Monroe Nichols, Tulsa Mayor, All-Black Towns, Black Towns, Oklahoma Black Towns, Historic Black Towns, Gary Lee, M. David Goodwin, James Goodwin, Ross Johnson, Sam Levrault, Kimberly Marsh, John Neal, African American News, Black News, African American Newspaper, Black Owned Newspaper, The Oklahoma Eagle, The Eagle, Black Wall Street, Tulsa Race Massacre, 1921 Tulsa Race Massacre

LOCAL & STATE


During a cold weather spell just a few weeks after his Nov. 5, 2024, election, Tulsa Mayor Monroe Nichols personally visited city warming stations and shelters to check on the well-being of people seeking services there. He spent some time with three people, and the experience deepened his sense of humanity. It also reaffirmed his commitment to addressing the needs of Tulsa’s homeless population and providing affordable housing for the city’s residents. 

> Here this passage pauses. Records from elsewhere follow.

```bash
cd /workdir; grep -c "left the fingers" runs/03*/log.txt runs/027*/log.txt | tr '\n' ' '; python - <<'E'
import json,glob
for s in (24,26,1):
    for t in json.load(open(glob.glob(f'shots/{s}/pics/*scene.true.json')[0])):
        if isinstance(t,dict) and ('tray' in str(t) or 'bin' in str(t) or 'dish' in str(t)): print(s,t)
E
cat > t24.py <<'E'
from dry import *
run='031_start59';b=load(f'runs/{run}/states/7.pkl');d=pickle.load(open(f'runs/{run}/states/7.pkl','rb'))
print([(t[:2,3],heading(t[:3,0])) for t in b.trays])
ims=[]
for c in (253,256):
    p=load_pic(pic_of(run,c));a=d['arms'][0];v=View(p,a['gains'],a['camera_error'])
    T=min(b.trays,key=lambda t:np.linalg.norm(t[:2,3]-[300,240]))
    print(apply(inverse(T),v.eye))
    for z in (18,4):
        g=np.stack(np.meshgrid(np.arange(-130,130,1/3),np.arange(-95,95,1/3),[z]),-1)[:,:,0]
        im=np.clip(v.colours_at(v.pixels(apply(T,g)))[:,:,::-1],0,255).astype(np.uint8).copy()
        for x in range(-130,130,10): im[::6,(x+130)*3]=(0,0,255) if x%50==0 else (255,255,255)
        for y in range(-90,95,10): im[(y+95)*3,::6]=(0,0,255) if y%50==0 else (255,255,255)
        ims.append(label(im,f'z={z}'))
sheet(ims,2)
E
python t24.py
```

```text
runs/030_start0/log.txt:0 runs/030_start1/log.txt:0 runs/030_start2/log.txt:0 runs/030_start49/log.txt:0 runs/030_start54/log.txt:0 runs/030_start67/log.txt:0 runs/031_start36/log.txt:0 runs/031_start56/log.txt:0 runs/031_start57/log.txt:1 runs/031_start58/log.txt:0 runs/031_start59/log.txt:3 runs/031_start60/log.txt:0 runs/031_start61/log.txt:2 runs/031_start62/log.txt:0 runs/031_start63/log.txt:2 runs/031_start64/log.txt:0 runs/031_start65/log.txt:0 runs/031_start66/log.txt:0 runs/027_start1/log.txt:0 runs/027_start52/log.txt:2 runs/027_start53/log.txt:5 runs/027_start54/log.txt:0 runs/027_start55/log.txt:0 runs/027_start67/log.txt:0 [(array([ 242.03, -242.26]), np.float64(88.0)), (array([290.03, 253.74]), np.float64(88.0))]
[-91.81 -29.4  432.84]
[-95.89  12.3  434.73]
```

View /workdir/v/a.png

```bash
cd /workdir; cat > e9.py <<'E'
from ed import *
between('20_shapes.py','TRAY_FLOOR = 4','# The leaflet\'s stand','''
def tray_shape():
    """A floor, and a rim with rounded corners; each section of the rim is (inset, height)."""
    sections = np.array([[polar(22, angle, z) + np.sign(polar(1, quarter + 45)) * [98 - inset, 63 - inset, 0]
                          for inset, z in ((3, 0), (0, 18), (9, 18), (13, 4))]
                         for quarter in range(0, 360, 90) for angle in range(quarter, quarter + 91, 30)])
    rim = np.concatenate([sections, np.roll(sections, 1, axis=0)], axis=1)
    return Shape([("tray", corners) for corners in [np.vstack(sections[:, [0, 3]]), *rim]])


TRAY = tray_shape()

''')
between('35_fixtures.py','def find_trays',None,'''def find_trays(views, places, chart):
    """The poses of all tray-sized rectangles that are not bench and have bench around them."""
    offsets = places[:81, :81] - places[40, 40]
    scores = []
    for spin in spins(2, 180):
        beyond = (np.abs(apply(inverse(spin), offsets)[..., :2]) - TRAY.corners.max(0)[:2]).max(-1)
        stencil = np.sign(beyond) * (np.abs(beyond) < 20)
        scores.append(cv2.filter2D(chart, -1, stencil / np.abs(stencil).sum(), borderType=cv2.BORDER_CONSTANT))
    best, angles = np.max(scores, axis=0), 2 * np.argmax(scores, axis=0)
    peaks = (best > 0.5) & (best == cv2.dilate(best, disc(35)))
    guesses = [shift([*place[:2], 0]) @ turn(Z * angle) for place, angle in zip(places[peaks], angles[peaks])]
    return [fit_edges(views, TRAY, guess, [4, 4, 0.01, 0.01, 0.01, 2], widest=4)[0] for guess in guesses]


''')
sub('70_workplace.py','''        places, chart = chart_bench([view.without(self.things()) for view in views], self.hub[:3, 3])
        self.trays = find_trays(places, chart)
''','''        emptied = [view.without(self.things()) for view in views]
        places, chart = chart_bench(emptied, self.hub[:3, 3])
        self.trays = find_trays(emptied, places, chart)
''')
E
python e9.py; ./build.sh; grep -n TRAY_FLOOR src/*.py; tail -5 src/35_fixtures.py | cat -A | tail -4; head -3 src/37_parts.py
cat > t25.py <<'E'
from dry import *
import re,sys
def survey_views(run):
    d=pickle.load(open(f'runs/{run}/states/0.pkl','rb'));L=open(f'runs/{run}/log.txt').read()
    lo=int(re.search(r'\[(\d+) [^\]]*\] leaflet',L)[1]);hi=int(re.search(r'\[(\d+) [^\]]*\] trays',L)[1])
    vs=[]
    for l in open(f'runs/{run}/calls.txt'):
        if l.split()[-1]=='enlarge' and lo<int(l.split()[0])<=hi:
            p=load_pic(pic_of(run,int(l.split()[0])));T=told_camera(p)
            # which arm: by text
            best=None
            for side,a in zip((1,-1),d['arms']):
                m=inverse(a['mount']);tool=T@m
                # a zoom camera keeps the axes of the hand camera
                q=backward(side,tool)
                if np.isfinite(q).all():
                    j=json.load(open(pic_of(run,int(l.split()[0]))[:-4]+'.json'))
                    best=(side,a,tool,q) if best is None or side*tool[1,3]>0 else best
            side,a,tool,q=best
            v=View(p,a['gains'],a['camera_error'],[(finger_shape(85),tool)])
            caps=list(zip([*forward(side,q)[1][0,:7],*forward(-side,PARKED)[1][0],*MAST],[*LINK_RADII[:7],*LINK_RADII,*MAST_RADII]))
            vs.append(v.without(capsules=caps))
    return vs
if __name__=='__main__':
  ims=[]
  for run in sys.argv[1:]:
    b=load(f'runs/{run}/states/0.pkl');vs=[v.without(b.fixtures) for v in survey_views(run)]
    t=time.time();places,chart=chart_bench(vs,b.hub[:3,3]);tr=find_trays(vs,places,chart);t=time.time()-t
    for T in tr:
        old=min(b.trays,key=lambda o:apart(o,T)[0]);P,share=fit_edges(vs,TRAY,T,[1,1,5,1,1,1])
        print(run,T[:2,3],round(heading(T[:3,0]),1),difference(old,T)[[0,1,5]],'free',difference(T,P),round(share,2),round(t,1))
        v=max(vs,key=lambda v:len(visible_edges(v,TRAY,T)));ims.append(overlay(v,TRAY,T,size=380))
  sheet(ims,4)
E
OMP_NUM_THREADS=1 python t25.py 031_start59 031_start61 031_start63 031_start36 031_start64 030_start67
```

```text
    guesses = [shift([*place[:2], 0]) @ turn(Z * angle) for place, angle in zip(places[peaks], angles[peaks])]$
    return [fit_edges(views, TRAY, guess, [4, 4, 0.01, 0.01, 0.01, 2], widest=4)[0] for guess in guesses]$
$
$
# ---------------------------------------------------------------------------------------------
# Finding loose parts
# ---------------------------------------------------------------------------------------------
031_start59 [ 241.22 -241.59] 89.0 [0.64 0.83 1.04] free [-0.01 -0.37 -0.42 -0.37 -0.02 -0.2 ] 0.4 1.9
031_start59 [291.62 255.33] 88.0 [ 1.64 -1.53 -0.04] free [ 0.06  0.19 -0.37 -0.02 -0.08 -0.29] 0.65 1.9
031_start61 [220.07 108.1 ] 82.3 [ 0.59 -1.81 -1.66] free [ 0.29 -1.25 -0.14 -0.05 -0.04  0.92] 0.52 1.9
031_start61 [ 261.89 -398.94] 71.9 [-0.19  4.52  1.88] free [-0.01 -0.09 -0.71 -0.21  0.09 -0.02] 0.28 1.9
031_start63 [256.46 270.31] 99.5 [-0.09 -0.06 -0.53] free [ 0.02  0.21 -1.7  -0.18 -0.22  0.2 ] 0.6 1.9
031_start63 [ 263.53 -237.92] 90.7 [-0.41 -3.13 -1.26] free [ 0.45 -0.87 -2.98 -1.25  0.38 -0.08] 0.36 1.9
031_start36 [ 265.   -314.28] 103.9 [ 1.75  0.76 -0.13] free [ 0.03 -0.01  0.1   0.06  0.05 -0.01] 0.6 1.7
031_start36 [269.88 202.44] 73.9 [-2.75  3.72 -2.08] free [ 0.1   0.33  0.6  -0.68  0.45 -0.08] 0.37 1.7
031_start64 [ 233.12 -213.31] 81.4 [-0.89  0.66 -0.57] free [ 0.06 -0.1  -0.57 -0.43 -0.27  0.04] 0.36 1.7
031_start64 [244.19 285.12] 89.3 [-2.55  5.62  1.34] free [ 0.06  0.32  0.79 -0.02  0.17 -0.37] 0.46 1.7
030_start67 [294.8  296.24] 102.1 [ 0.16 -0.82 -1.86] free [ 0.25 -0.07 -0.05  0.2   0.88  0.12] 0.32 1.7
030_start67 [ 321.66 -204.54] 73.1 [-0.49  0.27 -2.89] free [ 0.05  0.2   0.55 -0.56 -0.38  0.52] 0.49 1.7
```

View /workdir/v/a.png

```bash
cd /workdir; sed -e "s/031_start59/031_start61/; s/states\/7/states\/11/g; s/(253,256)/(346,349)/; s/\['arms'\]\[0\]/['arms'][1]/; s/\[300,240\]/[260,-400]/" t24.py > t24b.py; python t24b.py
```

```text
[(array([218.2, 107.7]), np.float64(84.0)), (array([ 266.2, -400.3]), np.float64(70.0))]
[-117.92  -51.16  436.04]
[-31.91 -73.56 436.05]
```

In an interview with The Oklahoma Eagle, Nichols shared the story of a woman sheltering at the Trade Winds motel. This tale may resonate with any Tulsan who has passed one of more than 1,400 people experiencing homelessness and living in poverty on the streets of Tulsa.  

The Tulsa Day Center had recently received a grant to house people at local motels, so Nichols took the opportunity to talk to people sheltered there to better understand their life experiences. A middle-aged woman told him how she had gotten into her circumstances. She had been a teacher and fallen into a bad relationship. That led to a downward spiral. She lost her teaching contract, her income, and her home. After being evicted, she had been living on the streets.  

Monroe Nichols, Tulsa Mayor, All-Black Towns, Black Towns, Oklahoma Black Towns, Historic Black Towns, Gary Lee, M. David Goodwin, James Goodwin, Ross Johnson, Sam Levrault, Kimberly Marsh, John Neal, African American News, Black News, African American Newspaper, Black Owned Newspaper, The Oklahoma Eagle, The Eagle, Black Wall Street, Tulsa Race Massacre, 1921 Tulsa Race Massacre
Monroe Nichols, Tulsa, Okla. mayor. Photo, Basil Childers, The Oklahoma Eagle

“She told me a couple of things that blew me away,” Nichols told The Oklahoma Eagle. “One, she asked me why I thought that women who are unhoused wore so many clothes in the summer. She said, ‘Because it makes us less likely to get raped.’ 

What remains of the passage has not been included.